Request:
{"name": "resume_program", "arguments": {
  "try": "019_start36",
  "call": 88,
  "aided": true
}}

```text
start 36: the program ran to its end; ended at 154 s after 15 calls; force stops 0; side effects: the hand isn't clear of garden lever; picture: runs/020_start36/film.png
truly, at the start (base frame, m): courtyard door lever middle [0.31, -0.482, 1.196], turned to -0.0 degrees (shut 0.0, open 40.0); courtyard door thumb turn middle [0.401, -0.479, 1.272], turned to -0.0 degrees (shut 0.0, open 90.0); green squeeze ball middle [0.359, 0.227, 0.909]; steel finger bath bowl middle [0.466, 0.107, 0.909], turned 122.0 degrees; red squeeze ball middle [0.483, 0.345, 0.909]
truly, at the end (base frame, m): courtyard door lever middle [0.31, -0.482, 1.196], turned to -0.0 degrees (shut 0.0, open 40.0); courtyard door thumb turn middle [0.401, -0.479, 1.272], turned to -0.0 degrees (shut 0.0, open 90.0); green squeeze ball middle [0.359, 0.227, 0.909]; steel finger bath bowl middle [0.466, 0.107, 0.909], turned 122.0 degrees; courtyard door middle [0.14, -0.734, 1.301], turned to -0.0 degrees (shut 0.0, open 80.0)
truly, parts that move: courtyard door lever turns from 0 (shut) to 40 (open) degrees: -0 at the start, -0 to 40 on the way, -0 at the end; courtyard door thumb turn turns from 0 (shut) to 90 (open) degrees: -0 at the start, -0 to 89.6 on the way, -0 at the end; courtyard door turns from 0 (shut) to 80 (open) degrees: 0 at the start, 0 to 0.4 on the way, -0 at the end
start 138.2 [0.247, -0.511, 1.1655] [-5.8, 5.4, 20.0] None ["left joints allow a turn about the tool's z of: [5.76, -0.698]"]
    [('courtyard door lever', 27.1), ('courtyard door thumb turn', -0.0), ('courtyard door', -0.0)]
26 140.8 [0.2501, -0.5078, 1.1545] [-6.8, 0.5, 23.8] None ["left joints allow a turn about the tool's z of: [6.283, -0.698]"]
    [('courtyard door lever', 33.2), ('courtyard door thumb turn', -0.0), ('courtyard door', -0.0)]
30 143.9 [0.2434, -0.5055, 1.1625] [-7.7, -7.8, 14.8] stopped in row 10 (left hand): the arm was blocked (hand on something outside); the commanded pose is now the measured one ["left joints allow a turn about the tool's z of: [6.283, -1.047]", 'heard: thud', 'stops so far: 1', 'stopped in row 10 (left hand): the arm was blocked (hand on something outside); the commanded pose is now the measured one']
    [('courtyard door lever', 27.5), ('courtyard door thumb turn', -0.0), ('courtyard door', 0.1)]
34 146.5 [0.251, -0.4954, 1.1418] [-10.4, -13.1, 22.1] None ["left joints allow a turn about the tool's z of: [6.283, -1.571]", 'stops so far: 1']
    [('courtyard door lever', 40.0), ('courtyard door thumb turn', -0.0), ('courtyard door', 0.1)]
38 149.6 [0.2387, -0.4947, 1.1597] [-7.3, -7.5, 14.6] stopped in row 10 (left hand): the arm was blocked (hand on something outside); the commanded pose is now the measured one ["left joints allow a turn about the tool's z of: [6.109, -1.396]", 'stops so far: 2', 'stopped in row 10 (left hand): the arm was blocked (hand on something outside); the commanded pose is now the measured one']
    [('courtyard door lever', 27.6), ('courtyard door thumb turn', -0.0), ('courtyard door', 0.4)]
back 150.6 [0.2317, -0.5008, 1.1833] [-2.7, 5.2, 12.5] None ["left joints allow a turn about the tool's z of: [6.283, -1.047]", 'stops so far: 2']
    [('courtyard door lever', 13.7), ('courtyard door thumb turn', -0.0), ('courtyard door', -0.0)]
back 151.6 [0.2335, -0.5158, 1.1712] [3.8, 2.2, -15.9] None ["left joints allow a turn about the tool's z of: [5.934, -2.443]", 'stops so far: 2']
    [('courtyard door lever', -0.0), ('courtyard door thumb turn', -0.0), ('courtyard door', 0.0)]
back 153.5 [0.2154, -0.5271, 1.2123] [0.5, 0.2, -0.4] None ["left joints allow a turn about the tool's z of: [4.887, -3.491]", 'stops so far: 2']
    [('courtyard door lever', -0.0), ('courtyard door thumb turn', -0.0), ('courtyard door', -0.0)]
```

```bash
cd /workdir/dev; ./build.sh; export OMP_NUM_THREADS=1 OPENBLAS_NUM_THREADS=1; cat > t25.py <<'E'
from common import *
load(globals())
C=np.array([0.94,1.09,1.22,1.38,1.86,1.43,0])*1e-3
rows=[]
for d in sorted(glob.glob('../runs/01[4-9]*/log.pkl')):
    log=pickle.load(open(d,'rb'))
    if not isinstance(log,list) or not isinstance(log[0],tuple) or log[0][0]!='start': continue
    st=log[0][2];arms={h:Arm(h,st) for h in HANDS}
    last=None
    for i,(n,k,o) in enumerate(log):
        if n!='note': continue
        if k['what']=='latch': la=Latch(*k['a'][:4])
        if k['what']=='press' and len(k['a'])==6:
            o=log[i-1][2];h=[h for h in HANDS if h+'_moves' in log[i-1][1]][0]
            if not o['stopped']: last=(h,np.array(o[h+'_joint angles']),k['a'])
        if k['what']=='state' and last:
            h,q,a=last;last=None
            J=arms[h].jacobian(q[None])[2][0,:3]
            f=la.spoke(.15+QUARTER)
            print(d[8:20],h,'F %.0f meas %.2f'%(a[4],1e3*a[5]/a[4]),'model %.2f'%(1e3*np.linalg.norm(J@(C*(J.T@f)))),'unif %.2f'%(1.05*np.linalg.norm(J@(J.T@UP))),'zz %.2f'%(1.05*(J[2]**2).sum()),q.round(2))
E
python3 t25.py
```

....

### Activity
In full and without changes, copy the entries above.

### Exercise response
Request:
{"name": "resume_program", "arguments": {
  "try": "019_start36",
  "call": 88,
  "aided": true
}}

```text
start 36: the program ran to its end; ended at 154 s after 15 calls; force stops 0; side effects: the hand isn't clear of garden lever; picture: runs/020_start36/film.png
truly, at the start (base frame, m): courtyard door lever middle [0.31, -0.482, 1.196], turned to -0.0 degrees (shut 0.0, open 40.0); courtyard door thumb turn middle [0.401, -0.479, 1.272], turned to -0.0 degrees (shut 0.0, open 90.0); green squeeze ball middle [0.359, 0.227, 0.909]; steel finger bath bowl middle [0.466, 0.107, 0.909], turned 122.0 degrees; red squeeze ball middle [0.483, 0.345, 0.909]
truly, at the end (base frame, m): courtyard door lever middle [0.31, -0.482, 1.196], turned to -0.0 degrees (shut 0.0, open 40.0); courtyard door thumb turn middle [0.401, -0.479, 1.272], turned to -0.0 degrees (shut 0.0, open 90.0); green squeeze ball middle [0.359, 0.227, 0.909]; steel finger bath bowl middle [0.466, 0.107, 0.909], turned 122.0 degrees; courtyard door middle [0.14, -0.734, 1.301], turned to -0.0 degrees (shut 0.0, open 80.0)
truly, parts that move: courtyard door lever turns from 0 (shut) to 40 (open) degrees: -0 at the start, -0 to 40 on the way, -0 at the end; courtyard door thumb turn turns from 0 (shut) to 90 (open) degrees: -0 at the start, -0 to 89.6 on the way, -0 at the end; courtyard door turns from 0 (shut) to 80 (open) degrees: 0 at the start, 0 to 0.4 on the way, -0 at the end
start 138.2 [0.247, -0.511, 1.1655] [-5.8, 5.4, 20.0] None ["left joints allow a turn about the tool's z of: [5.76, -0.698]"]
    [('courtyard door lever', 27.1), ('courtyard door thumb turn', -0.0), ('courtyard door', -0.0)]
26 140.8 [0.2501, -0.5078, 1.1545] [-6.8, 0.5, 23.8] None ["left joints allow a turn about the tool's z of: [6.283, -0.698]"]
    [('courtyard door lever', 33.2), ('courtyard door thumb turn', -0.0), ('courtyard door', -0.0)]
30 143.9 [0.2434, -0.5055, 1.1625] [-7.7, -7.8, 14.8] stopped in row 10 (left hand): the arm was blocked (hand on something outside); the commanded pose is now the measured one ["left joints allow a turn about the tool's z of: [6.283, -1.047]", 'heard: thud', 'stops so far: 1', 'stopped in row 10 (left hand): the arm was blocked (hand on something outside); the commanded pose is now the measured one']
    [('courtyard door lever', 27.5), ('courtyard door thumb turn', -0.0), ('courtyard door', 0.1)]
34 146.5 [0.251, -0.4954, 1.1418] [-10.4, -13.1, 22.1] None ["left joints allow a turn about the tool's z of: [6.283, -1.571]", 'stops so far: 1']
    [('courtyard door lever', 40.0), ('courtyard door thumb turn', -0.0), ('courtyard door', 0.1)]
38 149.6 [0.2387, -0.4947, 1.1597] [-7.3, -7.5, 14.6] stopped in row 10 (left hand): the arm was blocked (hand on something outside); the commanded pose is now the measured one ["left joints allow a turn about the tool's z of: [6.109, -1.396]", 'stops so far: 2', 'stopped in row 10 (left hand): the arm was blocked (hand on something outside); the commanded pose is now the measured one']
    [('courtyard door lever', 27.6), ('courtyard door thumb turn', -0.0), ('courtyard door', 0.4)]
back 150.6 [0.2317, -0.5008, 1.1833] [-2.7, 5.2, 12.5] None ["left joints allow a turn about the tool's z of: [6.283, -1.047]", 'stops so far: 2']
    [('courtyard door lever', 13.7), ('courtyard door thumb turn', -0.0), ('courtyard door', -0.0)]
back 151.6 [0.2335, -0.5158, 1.1712] [3.8, 2.2, -15.9] None ["left joints allow a turn about the tool's z of: [5.934, -2.443]", 'stops so far: 2']
    [('courtyard door lever', -0.0), ('courtyard door thumb turn', -0.0), ('courtyard door', 0.0)]
back 153.5 [0.2154, -0.5271, 1.2123] [0.5, 0.2, -0.4] None ["left joints allow a turn about the tool's z of: [4.887, -3.491]", 'stops so far: 2']
    [('courtyard door lever', -0.0), ('courtyard door thumb turn', -0.0), ('courtyard door', -0.0)]
```

```bash
cd /workdir/dev; ./build.sh; export OMP_NUM_THREADS=1 OPENBLAS_NUM_THREADS=1; cat > t25.py <<'E'
from common import *
load(globals())
C=np.array([0.94,1.09,1.22,1.38,1.86,1.43,0])*1e-3
rows=[]
for d in sorted(glob.glob('../runs/01[4-9]*/log.pkl')):
    log=pickle.load(open(d,'rb'))
    if not isinstance(log,list) or not isinstance(log[0],tuple) or log[0][0]!='start': continue
    st=log[0][2];arms={h:Arm(h,st) for h in HANDS}
    last=None
    for i,(n,k,o) in enumerate(log):
        if n!='note': continue
        if k['what']=='latch': la=Latch(*k['a'][:4])
        if k['what']=='press' and len(k['a'])==6:
            o=log[i-1][2];h=[h for h in HANDS if h+'_moves' in log[i-1][1]][0]
            if not o['stopped']: last=(h,np.array(o[h+'_joint angles']),k['a'])
        if k['what']=='state' and last:
            h,q,a=last;last=None
            J=arms[h].jacobian(q[None])[2][0,:3]
            f=la.spoke(.15+QUARTER)
            print(d[8:20],h,'F %.0f meas %.2f'%(a[4],1e3*a[5]/a[4]),'model %.2f'%(1e3*np.linalg.norm(J@(C*(J.T@f)))),'unif %.2f'%(1.05*np.linalg.norm(J@(J.T@UP))),'zz %.2f'%(1.05*(J[2]**2).sum()),q.round(2))
E
python3 t25.py
```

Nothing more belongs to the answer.